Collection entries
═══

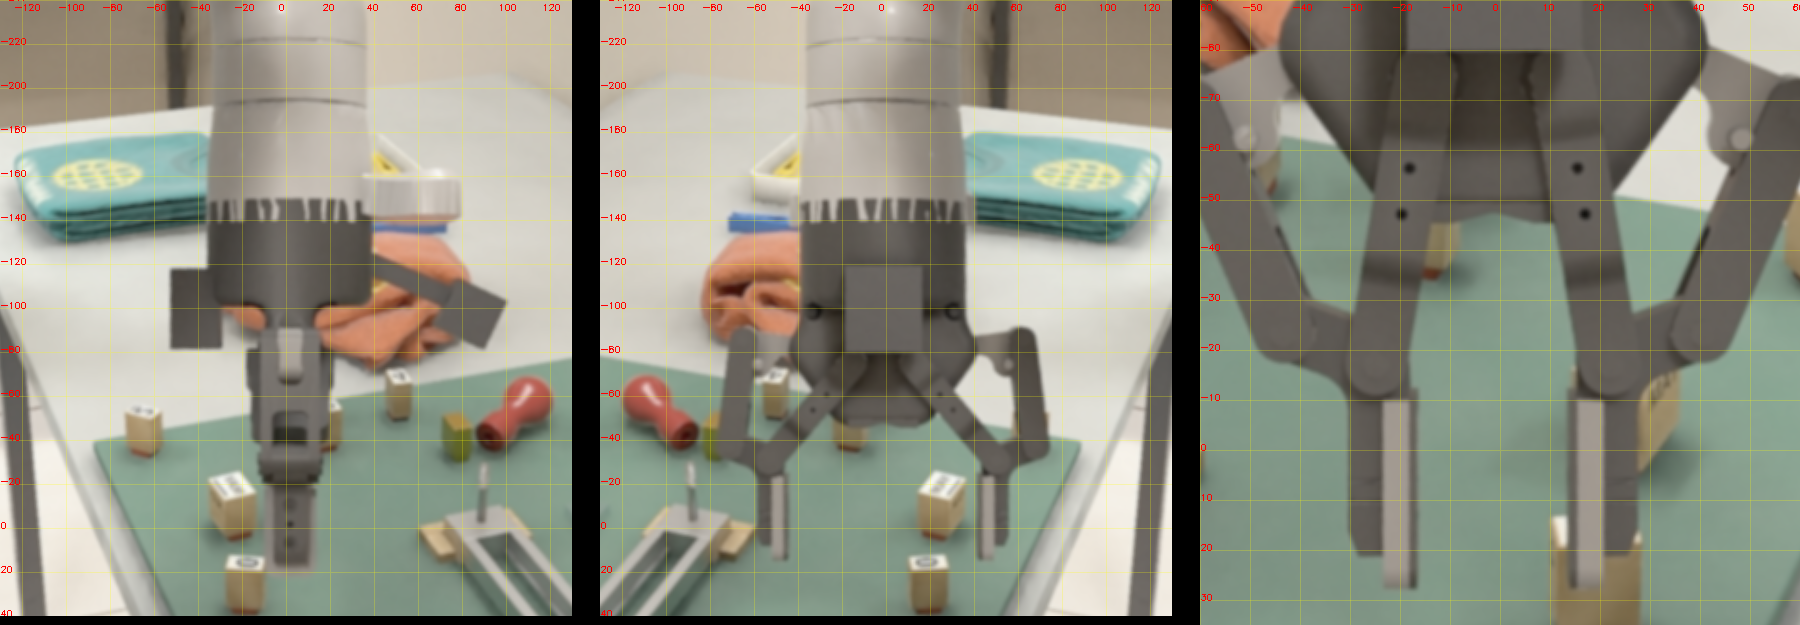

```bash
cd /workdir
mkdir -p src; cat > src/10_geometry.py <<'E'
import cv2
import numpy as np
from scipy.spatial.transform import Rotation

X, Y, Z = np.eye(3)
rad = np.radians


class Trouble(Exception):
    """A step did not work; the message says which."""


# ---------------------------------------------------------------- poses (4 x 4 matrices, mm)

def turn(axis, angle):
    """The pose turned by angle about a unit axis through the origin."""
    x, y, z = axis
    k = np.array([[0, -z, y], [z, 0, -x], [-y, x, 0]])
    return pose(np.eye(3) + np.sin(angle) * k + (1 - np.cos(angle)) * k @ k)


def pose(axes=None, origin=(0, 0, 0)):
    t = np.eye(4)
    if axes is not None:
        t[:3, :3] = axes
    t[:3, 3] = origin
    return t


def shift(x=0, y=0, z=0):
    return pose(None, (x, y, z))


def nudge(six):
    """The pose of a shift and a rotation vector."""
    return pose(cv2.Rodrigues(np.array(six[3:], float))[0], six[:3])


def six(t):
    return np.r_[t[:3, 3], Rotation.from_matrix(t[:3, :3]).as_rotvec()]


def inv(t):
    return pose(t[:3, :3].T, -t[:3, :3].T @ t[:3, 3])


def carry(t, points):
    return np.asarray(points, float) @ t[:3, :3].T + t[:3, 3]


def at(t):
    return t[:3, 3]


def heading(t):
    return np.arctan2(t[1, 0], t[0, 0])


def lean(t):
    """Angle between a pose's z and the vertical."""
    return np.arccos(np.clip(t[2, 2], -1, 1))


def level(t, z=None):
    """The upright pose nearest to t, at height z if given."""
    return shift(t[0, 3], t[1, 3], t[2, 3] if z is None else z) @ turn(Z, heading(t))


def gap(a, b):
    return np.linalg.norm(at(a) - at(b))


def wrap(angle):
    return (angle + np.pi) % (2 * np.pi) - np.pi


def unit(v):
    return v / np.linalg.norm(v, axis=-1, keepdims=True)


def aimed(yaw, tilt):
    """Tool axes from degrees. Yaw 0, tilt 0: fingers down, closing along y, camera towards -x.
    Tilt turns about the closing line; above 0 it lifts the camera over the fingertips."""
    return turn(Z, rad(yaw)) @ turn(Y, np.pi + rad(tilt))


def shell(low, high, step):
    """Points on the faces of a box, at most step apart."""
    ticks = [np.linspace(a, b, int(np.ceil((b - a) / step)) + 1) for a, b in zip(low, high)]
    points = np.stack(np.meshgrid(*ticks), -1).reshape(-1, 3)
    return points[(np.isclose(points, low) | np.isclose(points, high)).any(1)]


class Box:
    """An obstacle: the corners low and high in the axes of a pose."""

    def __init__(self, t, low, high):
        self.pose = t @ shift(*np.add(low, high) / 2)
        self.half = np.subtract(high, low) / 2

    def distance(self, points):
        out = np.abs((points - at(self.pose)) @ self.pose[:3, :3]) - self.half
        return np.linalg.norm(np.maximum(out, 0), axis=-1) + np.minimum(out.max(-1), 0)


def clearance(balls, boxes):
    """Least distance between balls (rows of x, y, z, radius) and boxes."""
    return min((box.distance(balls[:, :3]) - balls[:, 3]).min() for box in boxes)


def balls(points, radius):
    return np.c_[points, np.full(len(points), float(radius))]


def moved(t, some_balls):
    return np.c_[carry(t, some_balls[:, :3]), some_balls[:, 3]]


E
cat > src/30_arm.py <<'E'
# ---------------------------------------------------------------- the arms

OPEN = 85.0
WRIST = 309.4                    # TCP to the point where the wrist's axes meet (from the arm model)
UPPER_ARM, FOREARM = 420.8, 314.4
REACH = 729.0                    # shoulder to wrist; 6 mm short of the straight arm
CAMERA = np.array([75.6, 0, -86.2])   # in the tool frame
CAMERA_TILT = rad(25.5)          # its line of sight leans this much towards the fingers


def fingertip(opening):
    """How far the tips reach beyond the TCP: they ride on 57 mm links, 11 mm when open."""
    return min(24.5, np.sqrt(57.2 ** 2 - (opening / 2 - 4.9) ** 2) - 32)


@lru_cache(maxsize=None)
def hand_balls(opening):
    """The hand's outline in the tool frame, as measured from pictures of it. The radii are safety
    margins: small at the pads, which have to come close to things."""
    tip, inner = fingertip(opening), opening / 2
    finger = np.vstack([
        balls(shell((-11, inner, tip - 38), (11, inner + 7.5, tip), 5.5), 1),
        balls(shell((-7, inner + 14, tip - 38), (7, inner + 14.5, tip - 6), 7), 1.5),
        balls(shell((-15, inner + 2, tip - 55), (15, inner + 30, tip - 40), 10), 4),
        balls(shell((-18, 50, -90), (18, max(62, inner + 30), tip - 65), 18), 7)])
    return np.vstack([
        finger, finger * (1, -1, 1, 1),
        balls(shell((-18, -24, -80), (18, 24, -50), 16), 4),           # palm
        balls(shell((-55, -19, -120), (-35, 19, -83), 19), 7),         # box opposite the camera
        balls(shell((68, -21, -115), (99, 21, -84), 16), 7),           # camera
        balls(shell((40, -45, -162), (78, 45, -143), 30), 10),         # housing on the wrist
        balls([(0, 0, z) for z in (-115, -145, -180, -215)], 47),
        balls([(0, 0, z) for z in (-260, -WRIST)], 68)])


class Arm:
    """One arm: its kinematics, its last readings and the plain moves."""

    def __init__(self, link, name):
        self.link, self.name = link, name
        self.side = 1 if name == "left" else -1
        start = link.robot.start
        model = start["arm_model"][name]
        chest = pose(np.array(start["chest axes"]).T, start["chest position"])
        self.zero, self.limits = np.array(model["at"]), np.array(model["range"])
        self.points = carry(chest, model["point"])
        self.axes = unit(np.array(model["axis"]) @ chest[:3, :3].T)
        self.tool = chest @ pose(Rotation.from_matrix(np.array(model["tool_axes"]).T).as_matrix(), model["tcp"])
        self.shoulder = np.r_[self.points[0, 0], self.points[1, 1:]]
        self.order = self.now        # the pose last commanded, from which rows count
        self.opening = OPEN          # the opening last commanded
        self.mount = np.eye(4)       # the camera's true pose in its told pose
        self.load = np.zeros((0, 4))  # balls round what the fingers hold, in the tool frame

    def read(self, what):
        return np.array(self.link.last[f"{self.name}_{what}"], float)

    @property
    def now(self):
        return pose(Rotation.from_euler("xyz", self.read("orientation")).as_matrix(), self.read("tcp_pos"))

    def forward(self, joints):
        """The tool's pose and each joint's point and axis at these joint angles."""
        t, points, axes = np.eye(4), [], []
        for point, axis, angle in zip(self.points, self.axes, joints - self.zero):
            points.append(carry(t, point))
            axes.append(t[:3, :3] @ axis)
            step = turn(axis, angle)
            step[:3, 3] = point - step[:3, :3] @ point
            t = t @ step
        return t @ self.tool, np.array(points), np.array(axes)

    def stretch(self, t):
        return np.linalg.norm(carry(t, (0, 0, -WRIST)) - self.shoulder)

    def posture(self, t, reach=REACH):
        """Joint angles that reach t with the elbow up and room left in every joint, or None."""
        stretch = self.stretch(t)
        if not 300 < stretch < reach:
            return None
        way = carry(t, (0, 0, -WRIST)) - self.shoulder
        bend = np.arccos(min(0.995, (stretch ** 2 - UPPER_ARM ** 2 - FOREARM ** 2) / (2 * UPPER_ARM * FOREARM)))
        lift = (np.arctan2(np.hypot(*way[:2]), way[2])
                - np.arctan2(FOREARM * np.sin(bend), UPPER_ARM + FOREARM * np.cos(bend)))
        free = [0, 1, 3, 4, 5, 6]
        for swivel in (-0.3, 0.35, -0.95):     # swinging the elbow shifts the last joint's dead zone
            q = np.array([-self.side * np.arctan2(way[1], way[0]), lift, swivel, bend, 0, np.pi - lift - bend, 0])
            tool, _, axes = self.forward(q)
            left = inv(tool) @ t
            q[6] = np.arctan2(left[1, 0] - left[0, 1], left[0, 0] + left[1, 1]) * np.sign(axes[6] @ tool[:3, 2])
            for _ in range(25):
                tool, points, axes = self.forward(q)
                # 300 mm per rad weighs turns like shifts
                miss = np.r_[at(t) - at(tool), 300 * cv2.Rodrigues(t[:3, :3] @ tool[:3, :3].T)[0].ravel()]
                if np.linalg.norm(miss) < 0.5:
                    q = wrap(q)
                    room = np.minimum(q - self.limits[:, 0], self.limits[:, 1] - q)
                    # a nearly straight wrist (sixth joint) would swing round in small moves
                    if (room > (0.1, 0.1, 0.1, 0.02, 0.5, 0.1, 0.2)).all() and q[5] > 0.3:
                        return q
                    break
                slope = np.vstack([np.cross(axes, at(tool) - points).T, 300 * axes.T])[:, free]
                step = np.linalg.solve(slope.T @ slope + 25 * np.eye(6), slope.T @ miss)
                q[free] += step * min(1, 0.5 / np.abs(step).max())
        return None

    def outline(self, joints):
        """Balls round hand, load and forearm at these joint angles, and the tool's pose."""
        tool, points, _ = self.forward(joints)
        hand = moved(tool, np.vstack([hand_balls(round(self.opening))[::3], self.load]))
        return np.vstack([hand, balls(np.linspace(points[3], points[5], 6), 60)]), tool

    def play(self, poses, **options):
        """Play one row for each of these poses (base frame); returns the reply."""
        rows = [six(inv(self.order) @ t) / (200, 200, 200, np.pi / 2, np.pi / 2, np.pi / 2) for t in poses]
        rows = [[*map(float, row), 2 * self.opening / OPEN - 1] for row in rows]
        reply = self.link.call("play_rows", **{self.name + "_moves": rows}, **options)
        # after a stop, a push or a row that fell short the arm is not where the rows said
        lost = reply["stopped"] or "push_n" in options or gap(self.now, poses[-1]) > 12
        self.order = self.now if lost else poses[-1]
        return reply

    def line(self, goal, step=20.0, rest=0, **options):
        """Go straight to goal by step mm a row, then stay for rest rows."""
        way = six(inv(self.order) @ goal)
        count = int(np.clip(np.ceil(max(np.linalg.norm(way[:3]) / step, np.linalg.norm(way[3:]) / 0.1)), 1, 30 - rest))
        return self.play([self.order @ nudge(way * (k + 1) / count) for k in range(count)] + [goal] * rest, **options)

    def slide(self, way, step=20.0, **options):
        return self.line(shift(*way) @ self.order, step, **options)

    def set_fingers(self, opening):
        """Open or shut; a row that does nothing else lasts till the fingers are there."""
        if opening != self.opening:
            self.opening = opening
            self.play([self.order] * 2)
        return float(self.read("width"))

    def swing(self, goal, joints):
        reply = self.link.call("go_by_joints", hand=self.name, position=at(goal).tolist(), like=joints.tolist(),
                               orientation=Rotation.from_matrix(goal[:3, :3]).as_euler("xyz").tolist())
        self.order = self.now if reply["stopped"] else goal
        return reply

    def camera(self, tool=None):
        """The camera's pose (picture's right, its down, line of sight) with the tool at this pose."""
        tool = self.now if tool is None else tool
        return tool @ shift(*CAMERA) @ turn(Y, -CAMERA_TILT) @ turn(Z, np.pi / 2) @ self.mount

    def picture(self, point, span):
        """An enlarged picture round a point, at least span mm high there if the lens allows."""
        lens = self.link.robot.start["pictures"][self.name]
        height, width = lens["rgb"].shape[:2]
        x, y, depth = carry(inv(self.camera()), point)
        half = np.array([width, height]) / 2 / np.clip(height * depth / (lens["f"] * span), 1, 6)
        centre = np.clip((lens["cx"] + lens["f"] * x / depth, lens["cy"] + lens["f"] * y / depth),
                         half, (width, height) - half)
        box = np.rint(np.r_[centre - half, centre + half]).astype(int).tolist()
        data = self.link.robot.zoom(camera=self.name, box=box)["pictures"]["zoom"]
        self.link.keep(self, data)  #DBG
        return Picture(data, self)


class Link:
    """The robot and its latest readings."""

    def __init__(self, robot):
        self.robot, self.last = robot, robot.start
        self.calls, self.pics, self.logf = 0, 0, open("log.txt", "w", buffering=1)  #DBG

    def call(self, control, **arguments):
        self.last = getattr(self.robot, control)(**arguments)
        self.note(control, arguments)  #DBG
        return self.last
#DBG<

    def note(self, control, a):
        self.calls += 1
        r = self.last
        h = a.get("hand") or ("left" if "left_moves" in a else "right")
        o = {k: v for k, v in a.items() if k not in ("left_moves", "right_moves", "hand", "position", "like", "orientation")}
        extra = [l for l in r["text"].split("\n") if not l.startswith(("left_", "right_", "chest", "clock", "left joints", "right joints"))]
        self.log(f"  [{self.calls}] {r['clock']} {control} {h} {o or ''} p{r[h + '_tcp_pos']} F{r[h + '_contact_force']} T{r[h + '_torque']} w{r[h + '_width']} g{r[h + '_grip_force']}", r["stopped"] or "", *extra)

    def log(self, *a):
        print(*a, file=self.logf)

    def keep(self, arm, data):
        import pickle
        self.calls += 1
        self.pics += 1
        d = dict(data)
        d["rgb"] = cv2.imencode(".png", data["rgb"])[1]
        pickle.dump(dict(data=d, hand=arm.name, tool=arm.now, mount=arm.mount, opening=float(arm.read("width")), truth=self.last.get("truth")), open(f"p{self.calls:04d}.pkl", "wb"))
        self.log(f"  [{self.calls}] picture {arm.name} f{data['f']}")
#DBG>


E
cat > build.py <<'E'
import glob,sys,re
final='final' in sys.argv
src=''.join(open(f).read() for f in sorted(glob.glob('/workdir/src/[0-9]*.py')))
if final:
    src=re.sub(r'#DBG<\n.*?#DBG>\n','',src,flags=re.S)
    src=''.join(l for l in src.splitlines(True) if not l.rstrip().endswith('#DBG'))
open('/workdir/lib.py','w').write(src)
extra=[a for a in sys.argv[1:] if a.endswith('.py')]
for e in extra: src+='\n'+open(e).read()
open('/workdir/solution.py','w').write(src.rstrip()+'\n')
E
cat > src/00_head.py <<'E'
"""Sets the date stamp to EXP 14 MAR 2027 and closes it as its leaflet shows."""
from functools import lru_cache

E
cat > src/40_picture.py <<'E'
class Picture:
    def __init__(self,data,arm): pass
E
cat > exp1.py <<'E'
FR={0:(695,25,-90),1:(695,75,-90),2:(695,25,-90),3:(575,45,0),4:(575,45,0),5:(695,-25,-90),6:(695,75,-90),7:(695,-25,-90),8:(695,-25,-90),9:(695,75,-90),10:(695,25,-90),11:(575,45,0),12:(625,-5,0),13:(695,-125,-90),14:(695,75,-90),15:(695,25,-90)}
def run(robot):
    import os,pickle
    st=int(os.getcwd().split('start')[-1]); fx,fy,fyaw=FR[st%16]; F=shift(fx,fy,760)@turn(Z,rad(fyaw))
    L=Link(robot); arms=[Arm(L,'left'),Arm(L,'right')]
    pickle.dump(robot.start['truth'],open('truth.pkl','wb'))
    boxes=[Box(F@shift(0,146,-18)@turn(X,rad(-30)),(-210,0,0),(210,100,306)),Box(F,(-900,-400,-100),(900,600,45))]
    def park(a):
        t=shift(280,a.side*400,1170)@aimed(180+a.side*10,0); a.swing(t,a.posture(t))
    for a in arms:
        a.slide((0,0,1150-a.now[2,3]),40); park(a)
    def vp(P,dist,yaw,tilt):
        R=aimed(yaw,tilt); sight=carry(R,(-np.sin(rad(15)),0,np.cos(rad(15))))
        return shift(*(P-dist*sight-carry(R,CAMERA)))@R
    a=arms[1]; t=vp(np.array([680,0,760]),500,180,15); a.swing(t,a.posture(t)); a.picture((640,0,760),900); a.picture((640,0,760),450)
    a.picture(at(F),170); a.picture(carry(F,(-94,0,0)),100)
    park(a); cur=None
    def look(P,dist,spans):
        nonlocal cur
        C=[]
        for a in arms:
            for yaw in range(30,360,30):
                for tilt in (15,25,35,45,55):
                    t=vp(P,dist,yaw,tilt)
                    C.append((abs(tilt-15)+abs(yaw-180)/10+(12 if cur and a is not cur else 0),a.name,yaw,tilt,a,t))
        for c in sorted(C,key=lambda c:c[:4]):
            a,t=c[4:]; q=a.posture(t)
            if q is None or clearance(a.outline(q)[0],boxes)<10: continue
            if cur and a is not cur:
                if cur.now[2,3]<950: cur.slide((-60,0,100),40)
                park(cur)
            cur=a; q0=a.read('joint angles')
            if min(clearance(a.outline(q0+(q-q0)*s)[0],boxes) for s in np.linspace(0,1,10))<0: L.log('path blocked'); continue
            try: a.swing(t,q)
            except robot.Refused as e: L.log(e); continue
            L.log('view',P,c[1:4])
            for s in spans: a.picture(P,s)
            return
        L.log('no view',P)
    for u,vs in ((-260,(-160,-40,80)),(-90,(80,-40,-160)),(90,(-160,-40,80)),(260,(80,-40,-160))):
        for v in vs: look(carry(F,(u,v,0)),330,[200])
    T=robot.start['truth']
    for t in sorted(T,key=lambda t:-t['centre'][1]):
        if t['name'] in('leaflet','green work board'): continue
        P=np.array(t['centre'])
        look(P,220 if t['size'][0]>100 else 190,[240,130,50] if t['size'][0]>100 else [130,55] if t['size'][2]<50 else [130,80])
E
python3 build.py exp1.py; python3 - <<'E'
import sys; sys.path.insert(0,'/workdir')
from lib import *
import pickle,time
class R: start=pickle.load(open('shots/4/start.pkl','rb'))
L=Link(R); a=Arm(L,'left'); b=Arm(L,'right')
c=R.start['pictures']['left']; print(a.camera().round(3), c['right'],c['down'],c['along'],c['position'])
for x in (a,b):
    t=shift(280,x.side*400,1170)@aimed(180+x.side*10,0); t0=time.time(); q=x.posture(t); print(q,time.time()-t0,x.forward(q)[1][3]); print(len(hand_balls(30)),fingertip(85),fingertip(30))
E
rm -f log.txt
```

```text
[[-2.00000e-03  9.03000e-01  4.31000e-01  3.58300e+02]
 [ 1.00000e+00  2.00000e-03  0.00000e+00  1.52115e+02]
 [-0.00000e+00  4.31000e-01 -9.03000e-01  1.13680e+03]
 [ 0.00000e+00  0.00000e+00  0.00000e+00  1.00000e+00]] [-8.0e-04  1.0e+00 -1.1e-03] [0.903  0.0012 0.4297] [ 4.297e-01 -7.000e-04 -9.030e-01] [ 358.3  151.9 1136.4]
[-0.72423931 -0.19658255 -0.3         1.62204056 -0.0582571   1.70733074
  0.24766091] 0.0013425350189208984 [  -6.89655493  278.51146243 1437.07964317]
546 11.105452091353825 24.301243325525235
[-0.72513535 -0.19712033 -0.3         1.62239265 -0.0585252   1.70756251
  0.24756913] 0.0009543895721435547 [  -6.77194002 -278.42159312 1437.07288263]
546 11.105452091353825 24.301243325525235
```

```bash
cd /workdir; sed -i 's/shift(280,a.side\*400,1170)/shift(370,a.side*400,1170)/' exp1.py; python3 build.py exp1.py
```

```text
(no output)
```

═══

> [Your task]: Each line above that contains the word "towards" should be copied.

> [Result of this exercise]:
    """Tool axes from degrees. Yaw 0, tilt 0: fingers down, closing along y, camera towards -x.
CAMERA_TILT = rad(25.5)          # its line of sight leans this much towards the fingers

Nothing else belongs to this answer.